Question

Valeria and Autumn are reading the same book. At the beginning of the month, Valeria was on page 20 and Autumn was on page 40. Valeria will read 20 pages per day and Autumn will read 15 pages per day. Let VV represent the page of the book that Valeria is on at the end of tt days into the month, and let AA represent the page of the book that Autumn is on at the end of tt days into the month.
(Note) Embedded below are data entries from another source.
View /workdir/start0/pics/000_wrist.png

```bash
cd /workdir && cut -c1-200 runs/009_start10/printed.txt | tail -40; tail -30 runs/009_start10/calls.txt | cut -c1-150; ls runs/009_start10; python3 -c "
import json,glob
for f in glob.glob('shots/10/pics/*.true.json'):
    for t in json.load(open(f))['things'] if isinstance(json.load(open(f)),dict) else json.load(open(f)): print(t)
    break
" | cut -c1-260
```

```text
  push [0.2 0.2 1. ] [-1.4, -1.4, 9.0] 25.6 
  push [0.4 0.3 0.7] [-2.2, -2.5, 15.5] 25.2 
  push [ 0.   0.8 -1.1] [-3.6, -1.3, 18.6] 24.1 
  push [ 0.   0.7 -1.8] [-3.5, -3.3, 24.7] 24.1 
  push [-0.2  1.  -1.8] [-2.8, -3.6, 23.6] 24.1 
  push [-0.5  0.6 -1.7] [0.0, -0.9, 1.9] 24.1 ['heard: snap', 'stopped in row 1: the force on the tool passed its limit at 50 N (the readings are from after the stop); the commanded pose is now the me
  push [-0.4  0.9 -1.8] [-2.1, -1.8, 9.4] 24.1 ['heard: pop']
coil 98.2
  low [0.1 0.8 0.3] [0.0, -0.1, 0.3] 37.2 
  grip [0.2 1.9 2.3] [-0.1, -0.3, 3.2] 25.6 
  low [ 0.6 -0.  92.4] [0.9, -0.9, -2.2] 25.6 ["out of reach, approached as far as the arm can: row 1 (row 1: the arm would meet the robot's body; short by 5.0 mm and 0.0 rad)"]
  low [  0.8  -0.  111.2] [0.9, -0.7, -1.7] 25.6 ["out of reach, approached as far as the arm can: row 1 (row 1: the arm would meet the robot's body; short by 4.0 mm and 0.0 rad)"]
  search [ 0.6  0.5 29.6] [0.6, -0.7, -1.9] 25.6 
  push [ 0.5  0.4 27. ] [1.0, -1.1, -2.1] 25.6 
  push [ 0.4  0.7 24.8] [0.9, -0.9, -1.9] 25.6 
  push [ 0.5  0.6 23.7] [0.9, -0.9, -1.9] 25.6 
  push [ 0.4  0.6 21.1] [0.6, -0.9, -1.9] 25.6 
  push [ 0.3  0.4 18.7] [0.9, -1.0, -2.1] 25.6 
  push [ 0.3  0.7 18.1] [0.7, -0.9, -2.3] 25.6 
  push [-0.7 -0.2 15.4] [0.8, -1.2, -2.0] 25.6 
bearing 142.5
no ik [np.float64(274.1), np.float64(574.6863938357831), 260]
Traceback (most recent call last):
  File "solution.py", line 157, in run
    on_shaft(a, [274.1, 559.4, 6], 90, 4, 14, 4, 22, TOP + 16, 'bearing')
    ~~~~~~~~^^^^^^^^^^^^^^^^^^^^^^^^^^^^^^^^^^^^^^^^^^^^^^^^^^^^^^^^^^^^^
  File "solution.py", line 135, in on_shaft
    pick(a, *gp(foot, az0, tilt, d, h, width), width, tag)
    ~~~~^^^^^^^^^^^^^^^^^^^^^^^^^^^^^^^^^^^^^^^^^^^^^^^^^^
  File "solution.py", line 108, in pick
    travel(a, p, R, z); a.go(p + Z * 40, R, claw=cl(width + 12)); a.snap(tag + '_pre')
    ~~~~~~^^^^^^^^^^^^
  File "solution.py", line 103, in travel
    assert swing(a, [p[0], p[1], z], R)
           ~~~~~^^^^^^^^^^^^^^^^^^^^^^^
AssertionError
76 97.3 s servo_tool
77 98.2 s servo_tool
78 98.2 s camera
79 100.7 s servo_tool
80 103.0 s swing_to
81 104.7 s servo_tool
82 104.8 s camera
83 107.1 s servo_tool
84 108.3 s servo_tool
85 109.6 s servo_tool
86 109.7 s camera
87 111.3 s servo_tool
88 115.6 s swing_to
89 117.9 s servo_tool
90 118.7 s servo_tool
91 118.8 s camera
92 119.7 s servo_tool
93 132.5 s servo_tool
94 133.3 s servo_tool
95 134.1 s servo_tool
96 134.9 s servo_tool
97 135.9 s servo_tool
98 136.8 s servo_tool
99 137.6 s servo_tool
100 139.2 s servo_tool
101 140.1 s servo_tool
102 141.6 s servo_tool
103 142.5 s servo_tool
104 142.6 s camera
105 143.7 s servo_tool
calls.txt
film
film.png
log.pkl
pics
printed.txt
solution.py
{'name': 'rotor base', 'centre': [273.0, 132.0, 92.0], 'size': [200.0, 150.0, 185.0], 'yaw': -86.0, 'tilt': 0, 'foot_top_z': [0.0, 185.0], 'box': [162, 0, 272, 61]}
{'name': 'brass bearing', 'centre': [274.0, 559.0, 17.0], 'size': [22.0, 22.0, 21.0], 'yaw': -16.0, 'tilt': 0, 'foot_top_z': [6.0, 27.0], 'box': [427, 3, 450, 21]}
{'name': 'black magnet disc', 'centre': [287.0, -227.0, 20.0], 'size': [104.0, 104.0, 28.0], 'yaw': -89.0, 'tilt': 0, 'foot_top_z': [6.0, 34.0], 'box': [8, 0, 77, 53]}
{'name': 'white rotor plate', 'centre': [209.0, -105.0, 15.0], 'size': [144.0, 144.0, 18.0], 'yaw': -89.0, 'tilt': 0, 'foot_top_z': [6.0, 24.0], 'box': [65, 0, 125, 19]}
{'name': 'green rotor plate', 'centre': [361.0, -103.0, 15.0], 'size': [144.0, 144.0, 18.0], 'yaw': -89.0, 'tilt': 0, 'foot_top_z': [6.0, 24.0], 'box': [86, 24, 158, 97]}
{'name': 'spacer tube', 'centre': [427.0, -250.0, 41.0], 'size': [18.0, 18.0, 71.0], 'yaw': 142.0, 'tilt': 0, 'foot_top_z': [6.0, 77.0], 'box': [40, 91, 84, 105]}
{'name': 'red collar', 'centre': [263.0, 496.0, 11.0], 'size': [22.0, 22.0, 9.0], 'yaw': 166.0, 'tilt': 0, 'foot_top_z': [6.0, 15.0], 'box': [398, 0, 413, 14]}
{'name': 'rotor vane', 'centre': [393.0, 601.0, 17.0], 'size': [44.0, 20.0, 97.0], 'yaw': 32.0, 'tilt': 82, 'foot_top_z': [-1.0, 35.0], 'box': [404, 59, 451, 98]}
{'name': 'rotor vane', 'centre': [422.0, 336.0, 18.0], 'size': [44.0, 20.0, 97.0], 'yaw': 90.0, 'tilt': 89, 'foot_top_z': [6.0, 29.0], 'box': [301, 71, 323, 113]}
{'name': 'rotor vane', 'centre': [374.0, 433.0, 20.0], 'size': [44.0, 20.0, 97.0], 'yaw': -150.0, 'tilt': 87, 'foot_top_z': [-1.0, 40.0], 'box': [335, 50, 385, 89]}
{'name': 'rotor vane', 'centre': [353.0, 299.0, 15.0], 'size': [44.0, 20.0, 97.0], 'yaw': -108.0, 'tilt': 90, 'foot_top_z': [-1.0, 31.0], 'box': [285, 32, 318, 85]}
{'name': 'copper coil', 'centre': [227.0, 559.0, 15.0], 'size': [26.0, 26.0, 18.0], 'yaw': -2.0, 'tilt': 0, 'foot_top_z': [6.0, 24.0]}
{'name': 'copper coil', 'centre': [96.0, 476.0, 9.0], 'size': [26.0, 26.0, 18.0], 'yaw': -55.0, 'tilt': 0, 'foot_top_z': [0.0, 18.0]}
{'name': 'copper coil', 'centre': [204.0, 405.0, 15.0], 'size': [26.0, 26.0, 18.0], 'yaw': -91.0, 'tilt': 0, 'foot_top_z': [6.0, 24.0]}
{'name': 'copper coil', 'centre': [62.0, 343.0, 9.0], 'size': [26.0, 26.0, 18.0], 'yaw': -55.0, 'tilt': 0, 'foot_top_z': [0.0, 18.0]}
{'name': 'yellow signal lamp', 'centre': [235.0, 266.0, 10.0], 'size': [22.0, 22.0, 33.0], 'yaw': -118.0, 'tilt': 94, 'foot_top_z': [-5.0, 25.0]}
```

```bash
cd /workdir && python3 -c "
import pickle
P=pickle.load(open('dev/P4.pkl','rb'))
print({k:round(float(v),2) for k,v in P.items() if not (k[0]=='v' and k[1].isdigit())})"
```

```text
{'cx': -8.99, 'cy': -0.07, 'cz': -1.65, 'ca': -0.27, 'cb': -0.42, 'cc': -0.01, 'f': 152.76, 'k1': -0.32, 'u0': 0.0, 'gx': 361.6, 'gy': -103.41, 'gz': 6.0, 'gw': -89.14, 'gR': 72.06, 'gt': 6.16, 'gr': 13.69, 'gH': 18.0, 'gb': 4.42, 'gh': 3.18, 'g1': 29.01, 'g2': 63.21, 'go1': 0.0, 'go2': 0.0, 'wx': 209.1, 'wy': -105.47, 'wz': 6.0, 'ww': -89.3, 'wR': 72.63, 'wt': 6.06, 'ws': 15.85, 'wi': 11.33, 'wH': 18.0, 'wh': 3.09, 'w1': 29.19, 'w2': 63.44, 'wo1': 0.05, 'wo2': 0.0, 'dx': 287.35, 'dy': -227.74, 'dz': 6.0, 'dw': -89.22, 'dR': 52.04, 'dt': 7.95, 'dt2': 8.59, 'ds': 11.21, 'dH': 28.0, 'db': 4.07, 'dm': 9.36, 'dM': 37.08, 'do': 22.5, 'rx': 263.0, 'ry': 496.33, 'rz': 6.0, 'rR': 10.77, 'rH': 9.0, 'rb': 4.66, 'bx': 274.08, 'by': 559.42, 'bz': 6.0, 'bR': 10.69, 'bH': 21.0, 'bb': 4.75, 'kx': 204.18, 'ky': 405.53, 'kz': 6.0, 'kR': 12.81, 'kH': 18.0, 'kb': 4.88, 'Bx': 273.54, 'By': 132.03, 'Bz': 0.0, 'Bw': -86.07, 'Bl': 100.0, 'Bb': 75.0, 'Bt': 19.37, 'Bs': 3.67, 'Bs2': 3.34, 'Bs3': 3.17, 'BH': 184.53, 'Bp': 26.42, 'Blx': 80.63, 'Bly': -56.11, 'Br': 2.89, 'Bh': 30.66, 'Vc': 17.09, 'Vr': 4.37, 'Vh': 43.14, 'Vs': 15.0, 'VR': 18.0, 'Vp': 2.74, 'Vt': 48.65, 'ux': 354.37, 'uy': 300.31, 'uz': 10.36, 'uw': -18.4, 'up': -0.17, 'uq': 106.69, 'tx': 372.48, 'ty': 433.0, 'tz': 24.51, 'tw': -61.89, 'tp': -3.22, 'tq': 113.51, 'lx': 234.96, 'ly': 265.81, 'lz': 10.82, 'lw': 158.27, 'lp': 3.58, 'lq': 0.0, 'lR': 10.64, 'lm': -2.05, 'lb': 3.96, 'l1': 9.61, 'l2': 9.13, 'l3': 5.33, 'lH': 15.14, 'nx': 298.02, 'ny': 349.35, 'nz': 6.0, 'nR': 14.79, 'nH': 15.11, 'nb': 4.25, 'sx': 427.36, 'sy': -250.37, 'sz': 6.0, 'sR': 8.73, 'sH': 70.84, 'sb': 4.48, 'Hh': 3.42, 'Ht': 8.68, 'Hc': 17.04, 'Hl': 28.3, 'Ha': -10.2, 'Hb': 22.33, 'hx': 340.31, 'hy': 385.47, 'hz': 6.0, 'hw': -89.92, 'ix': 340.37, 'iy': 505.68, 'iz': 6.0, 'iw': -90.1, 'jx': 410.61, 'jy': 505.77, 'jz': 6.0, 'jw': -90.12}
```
Graph each function and determine after how many days, t, commat, Valeria and Autumn will be on the same page of the book.
There are no human answers yet.
Answered by GPT-4o mini
To find out when Valeria and Autumn will be on the same page of the book, we can start by defining the functions for the pages they are each on after \( t \) days.

1. **Valeria's page function, \( V(t) \)**:
- She starts on page 20 and reads 20 pages per day.
- The function can be represented as:
\[
V(t) = 20 + 20t
\]

2. **Autumn's page function, \( A(t) \)**:
- She starts on page 40 and reads 15 pages per day.
- The function can be represented as:
\[
A(t) = 40 + 15t
\]

Next, we set these two functions equal to find out when they will be on the same page:
\[
20 + 20t = 40 + 15t
\]

Now, we'll solve for \( t \):

1. Subtract \( 15t \) from both sides:
\[
20 + 20t - 15t = 40
\]
\[
20 + 5t = 40
\]

2. Subtract 20 from both sides:
\[
5t = 20
\]

3. Divide both sides by 5:
\[
t = 4
\]

Thus, Valeria and Autumn will be on the same page after 4 days.

### Verification

We can check what page they will be on after 4 days:

- For Valeria:
\[
V(4) = 20 + 20(4) = 20 + 80 = 100
\]

- For Autumn:
\[
A(4) = 40 + 15(4) = 40 + 60 = 100
\]

Both will be on page 100 after 4 days.

### Conclusion

Valeria and Autumn will be on the same page of the book after \( t = 4 \) days.